Does Parolee Drug Testing Influence Employment and Education Outcomes?
Evidence from a Randomized Experiment with Noncompliance
Published In: Journal of quantitative Criminology, v. 24, no. 1, Mar. 2008, p. 93-123
Posted on RAND.org on December 31, 2007
Despite the ubiquity of drug testing in criminal justice settings, there is little experimental evidence suggesting that testing reduces drug use or engenders pro-social behavior. This paper estimates the effect of parolee drug testing on labor and education outcomes with data from a randomized experiment involving 1,958 young parolees. It provides the first estimates in the literature suggesting that drug testing with graduated sanctions can improve short-run employment and education outcomes for parolees.
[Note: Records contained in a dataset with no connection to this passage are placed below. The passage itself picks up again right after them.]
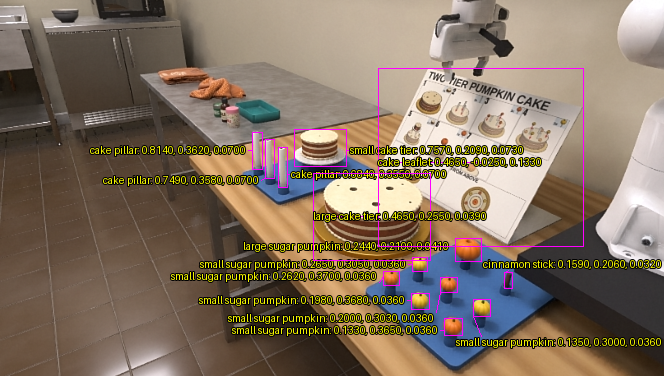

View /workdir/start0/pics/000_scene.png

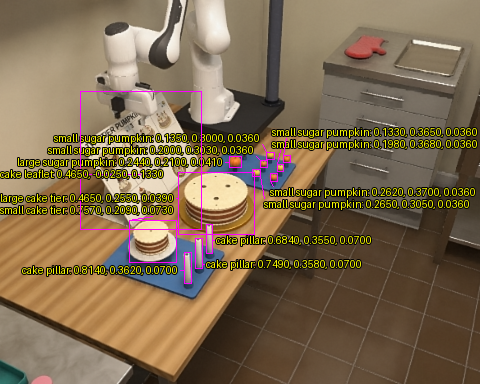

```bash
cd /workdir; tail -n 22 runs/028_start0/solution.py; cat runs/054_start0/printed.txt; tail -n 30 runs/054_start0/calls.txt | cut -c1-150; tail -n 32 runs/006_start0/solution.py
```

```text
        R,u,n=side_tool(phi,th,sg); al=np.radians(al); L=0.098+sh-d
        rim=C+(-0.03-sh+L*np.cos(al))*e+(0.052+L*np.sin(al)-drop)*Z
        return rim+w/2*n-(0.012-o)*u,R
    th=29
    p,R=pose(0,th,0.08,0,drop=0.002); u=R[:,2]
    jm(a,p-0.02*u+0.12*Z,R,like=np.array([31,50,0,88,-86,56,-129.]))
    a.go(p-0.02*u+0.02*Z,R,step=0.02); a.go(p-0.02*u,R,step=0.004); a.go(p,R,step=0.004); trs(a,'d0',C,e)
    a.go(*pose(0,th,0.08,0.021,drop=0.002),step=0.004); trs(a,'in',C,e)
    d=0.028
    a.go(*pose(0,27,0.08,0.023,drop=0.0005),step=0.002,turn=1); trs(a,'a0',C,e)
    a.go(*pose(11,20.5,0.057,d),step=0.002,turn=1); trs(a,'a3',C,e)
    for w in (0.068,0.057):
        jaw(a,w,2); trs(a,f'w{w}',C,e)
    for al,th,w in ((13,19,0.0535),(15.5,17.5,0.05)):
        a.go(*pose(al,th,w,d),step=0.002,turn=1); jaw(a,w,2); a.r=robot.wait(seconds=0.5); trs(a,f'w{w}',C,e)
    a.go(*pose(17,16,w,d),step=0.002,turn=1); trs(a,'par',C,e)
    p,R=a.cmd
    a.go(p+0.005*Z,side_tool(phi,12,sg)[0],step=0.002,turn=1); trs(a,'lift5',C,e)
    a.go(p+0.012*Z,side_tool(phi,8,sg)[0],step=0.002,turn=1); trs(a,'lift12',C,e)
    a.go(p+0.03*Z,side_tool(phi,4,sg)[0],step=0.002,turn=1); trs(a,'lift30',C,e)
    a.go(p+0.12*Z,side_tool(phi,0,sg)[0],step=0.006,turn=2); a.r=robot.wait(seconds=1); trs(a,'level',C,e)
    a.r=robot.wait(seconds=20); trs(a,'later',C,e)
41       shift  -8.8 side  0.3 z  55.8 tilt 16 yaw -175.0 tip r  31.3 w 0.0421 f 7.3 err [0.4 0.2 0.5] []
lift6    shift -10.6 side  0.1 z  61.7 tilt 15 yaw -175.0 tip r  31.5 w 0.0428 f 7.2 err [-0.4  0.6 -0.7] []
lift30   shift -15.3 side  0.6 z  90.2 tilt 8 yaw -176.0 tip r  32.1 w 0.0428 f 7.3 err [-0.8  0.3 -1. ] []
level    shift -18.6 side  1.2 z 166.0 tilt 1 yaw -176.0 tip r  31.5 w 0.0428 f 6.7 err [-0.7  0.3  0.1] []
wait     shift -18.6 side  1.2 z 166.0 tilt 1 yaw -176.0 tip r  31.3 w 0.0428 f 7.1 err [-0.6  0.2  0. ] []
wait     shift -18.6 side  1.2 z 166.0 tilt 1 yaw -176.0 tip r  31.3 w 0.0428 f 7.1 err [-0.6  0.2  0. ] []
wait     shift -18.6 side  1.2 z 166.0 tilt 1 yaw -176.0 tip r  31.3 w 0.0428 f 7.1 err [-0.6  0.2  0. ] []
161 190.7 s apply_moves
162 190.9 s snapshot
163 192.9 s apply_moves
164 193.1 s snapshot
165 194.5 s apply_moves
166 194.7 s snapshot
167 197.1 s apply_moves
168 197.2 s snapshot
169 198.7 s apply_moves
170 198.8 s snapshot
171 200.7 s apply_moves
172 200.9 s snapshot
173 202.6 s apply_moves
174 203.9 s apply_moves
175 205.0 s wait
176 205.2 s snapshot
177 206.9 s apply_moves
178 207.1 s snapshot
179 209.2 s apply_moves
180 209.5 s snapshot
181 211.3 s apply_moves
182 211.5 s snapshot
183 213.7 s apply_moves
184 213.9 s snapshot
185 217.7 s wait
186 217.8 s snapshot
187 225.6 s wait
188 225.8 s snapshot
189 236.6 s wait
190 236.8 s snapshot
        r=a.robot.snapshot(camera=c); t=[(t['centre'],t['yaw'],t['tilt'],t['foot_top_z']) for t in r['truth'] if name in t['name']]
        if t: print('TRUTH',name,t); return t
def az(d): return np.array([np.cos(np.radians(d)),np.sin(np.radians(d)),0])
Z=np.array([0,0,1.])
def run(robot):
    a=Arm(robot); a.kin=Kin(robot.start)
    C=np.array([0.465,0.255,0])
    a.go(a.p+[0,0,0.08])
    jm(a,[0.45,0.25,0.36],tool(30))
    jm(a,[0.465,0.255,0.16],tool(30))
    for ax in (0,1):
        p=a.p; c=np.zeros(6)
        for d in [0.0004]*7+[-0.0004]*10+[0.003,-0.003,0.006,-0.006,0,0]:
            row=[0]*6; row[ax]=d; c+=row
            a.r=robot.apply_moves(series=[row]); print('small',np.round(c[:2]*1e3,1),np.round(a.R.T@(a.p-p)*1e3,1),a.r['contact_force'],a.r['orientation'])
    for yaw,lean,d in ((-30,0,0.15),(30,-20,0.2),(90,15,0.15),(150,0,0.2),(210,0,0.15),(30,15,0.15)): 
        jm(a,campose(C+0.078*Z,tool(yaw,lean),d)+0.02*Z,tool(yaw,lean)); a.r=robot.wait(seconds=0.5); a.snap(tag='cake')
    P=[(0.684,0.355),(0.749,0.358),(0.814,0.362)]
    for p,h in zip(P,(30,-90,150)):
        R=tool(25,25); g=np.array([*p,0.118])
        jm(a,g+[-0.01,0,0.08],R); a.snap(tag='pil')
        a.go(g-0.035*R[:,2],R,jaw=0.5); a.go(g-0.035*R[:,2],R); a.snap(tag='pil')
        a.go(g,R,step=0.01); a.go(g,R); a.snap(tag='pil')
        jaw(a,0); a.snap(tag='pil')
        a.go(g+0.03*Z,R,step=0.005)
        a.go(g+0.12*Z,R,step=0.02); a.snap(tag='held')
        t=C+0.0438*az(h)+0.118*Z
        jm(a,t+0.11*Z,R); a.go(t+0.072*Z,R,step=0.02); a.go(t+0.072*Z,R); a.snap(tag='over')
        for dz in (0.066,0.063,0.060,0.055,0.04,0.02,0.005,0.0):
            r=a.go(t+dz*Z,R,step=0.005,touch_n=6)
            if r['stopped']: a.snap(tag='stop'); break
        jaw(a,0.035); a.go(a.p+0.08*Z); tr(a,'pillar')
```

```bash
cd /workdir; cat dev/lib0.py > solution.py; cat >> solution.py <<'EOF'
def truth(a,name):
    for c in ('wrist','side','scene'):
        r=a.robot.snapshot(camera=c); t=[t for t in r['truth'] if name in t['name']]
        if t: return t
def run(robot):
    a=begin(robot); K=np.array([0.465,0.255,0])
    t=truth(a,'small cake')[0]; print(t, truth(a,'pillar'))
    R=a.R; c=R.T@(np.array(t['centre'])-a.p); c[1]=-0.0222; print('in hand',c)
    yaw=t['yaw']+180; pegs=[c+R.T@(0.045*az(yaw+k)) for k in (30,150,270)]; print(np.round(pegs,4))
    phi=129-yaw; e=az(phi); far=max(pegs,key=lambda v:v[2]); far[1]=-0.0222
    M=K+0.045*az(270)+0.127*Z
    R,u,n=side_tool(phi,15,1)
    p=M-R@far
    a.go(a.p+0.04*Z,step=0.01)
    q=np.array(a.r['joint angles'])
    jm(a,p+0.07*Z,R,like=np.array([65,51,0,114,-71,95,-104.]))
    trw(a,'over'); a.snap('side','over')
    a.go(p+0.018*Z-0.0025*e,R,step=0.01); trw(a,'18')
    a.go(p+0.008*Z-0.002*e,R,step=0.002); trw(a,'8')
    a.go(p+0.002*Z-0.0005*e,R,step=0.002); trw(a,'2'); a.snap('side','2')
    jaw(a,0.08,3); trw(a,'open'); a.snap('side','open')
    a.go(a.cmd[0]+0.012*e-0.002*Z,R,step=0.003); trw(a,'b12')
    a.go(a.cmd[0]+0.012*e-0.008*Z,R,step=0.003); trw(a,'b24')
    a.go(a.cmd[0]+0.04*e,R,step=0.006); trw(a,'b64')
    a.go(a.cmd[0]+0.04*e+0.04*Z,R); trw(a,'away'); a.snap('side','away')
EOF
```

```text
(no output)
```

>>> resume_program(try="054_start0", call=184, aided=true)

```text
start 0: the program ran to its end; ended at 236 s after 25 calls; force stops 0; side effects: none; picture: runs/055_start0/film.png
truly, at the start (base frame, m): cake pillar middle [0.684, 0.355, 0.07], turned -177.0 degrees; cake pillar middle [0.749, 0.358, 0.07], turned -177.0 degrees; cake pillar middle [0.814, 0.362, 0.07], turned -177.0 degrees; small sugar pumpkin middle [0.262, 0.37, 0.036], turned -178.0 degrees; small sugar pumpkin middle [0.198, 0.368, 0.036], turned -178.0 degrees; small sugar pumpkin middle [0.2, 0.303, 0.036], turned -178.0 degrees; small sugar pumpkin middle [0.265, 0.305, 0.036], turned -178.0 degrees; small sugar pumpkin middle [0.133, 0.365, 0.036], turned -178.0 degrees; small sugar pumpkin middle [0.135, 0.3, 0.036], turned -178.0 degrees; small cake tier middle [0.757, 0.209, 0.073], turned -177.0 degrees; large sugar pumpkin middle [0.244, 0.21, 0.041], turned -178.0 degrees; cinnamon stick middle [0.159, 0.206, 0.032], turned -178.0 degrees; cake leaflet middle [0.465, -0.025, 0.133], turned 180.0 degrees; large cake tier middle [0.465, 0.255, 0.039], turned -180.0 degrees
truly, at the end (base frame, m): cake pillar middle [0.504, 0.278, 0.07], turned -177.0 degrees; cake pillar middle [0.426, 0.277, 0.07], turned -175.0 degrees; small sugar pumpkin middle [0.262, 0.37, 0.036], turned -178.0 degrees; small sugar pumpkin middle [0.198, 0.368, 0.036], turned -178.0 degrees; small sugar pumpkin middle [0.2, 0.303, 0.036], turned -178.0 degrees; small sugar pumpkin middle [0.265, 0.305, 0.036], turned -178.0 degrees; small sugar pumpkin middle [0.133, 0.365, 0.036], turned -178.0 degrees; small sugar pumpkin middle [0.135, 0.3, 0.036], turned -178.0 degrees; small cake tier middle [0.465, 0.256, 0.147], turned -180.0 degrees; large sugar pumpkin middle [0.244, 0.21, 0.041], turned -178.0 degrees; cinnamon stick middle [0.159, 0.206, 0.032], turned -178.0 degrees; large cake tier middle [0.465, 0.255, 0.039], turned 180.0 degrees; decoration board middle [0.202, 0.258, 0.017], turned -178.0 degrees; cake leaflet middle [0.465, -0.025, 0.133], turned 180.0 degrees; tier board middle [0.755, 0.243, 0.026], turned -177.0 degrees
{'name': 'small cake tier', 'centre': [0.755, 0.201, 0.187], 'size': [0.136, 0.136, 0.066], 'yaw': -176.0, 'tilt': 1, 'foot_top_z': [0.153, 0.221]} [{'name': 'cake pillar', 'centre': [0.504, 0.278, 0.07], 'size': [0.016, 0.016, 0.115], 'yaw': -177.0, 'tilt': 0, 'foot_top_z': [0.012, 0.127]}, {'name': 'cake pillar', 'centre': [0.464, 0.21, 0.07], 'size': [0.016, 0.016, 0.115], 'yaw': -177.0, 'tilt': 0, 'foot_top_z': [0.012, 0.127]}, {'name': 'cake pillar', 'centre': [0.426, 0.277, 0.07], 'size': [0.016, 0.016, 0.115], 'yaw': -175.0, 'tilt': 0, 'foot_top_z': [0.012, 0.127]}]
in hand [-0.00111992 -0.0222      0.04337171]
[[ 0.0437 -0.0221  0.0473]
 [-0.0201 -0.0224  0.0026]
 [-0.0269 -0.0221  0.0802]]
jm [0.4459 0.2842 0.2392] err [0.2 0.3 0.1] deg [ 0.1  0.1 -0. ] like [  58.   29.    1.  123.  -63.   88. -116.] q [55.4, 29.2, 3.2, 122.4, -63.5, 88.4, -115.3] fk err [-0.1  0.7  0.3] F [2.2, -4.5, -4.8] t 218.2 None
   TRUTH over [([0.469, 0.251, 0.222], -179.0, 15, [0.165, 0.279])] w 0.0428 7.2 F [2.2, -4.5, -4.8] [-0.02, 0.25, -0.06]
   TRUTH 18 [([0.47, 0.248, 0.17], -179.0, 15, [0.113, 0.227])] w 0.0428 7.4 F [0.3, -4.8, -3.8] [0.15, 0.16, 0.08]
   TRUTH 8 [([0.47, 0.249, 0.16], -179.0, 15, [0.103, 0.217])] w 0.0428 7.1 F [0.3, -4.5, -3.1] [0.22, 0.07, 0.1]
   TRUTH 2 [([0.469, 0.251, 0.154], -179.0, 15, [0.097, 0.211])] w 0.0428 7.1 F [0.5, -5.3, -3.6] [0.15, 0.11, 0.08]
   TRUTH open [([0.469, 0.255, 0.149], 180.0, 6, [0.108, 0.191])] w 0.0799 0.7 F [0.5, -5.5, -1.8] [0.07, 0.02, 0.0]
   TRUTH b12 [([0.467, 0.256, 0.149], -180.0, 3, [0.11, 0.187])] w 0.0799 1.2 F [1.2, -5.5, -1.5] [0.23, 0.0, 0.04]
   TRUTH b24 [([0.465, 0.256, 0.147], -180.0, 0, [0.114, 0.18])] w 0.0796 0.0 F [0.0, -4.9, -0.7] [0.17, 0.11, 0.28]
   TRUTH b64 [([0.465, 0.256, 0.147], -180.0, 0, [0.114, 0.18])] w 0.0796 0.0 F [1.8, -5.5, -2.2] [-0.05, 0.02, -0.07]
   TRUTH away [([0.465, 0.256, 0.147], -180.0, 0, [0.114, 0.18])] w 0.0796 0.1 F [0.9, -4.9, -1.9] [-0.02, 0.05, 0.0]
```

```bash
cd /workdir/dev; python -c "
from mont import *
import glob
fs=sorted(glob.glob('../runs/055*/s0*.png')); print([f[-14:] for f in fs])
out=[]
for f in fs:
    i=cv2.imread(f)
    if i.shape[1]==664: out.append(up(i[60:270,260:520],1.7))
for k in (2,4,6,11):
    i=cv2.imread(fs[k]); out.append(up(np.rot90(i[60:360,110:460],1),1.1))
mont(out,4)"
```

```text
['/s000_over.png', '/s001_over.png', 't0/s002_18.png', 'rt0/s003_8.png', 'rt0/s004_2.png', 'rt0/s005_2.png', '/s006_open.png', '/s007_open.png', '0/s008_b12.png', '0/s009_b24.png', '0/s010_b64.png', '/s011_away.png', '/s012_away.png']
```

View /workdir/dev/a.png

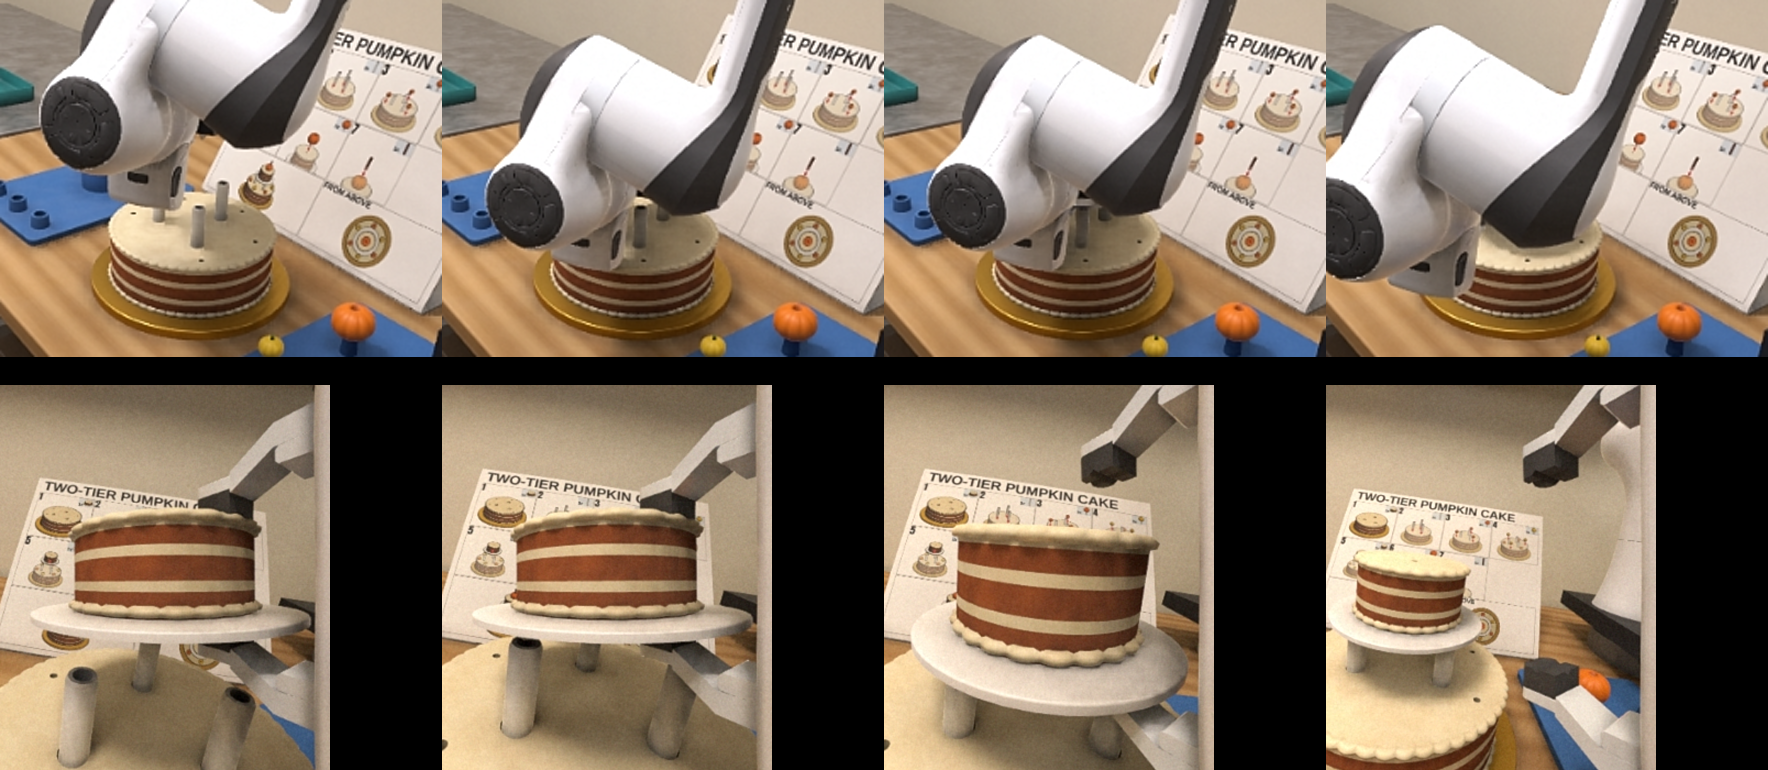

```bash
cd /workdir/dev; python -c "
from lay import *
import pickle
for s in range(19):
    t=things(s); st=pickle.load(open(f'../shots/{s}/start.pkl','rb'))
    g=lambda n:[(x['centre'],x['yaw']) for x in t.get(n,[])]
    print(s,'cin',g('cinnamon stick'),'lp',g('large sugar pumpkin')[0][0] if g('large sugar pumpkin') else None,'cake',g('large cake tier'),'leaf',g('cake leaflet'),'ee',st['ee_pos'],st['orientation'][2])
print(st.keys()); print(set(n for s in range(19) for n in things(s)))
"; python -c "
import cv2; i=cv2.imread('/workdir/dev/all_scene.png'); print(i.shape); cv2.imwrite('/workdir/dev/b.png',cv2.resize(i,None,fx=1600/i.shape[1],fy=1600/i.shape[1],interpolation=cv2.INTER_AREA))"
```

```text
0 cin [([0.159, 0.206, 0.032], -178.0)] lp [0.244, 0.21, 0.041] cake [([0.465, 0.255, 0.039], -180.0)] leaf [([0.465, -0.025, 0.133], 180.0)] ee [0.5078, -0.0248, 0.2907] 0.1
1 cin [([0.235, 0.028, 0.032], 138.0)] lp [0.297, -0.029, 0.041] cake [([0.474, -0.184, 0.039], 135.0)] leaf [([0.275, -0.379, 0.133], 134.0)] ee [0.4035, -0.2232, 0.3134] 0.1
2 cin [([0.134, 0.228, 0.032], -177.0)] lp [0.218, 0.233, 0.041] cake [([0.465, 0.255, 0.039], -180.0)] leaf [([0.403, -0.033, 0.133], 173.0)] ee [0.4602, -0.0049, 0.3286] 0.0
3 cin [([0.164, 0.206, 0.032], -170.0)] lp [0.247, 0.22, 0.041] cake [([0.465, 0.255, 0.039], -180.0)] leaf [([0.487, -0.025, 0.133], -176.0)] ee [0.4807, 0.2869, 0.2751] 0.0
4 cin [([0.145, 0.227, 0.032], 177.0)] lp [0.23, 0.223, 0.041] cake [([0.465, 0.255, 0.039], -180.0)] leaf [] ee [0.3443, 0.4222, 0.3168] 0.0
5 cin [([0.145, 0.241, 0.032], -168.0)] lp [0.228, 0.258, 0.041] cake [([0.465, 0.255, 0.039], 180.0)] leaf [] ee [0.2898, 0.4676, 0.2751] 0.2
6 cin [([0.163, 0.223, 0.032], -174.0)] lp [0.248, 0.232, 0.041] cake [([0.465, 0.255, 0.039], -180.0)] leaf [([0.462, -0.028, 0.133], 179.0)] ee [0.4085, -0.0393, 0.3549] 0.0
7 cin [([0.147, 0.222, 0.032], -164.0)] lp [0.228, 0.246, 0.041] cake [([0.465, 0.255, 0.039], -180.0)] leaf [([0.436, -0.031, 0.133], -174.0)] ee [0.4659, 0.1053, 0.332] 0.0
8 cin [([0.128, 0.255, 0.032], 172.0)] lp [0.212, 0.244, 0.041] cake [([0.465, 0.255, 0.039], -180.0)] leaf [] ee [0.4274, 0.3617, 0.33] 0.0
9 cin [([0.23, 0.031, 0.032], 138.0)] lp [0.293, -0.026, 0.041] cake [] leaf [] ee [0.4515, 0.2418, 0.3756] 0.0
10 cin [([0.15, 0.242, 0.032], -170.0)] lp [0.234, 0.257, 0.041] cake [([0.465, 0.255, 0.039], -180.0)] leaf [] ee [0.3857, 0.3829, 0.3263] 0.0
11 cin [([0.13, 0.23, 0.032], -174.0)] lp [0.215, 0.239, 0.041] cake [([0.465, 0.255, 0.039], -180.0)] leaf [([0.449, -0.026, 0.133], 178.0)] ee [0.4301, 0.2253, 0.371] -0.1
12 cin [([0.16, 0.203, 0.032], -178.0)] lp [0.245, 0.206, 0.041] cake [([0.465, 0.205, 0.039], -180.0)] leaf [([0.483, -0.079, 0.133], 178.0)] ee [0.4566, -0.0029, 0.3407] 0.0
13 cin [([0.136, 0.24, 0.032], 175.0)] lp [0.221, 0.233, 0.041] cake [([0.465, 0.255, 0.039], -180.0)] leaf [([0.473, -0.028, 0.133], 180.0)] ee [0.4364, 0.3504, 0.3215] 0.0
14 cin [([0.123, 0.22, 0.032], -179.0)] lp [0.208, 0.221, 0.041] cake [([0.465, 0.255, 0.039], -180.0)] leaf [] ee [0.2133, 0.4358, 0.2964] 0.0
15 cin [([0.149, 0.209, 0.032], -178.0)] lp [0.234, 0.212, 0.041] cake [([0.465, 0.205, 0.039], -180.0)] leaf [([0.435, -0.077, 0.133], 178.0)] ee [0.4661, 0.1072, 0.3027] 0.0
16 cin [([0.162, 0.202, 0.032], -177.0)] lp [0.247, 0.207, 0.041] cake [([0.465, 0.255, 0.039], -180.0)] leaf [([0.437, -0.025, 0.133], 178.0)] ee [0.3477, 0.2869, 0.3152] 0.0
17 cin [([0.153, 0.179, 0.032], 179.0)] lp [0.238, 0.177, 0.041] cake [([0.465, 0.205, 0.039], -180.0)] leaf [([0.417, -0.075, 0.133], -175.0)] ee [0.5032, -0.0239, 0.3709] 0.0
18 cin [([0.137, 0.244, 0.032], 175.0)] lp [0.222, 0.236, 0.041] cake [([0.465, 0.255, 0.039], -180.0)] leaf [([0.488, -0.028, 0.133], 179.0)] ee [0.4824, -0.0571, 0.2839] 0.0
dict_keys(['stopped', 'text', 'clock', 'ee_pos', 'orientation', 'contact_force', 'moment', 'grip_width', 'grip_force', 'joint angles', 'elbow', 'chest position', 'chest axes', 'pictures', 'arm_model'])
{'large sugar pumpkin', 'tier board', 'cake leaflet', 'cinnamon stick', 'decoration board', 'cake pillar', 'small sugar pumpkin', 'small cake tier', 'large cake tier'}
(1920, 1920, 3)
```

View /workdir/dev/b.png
After controlling for parole office fixed effects, juvenile criminal history, and a host of other covariates, the analyses suggest that parolees randomly assigned to testing are 6-8 percentage points (~11%) less likely to be unemployed and not in school for the month following release to parole when compared to those assigned to the no-testing condition. Racially- and ethnically-stratified analyses find that Hispanics assigned to testing are 10-13 percentage points (~22%) less likely to be unemployed and not in school, while the estimated coefficient for Blacks is statistically insignificant and hovers around zero. Analyses that use instrumental variable techniques to account for noncompliance by parole officers yield local average treatment effects that are almost twice as large as the intention-to-treat effects.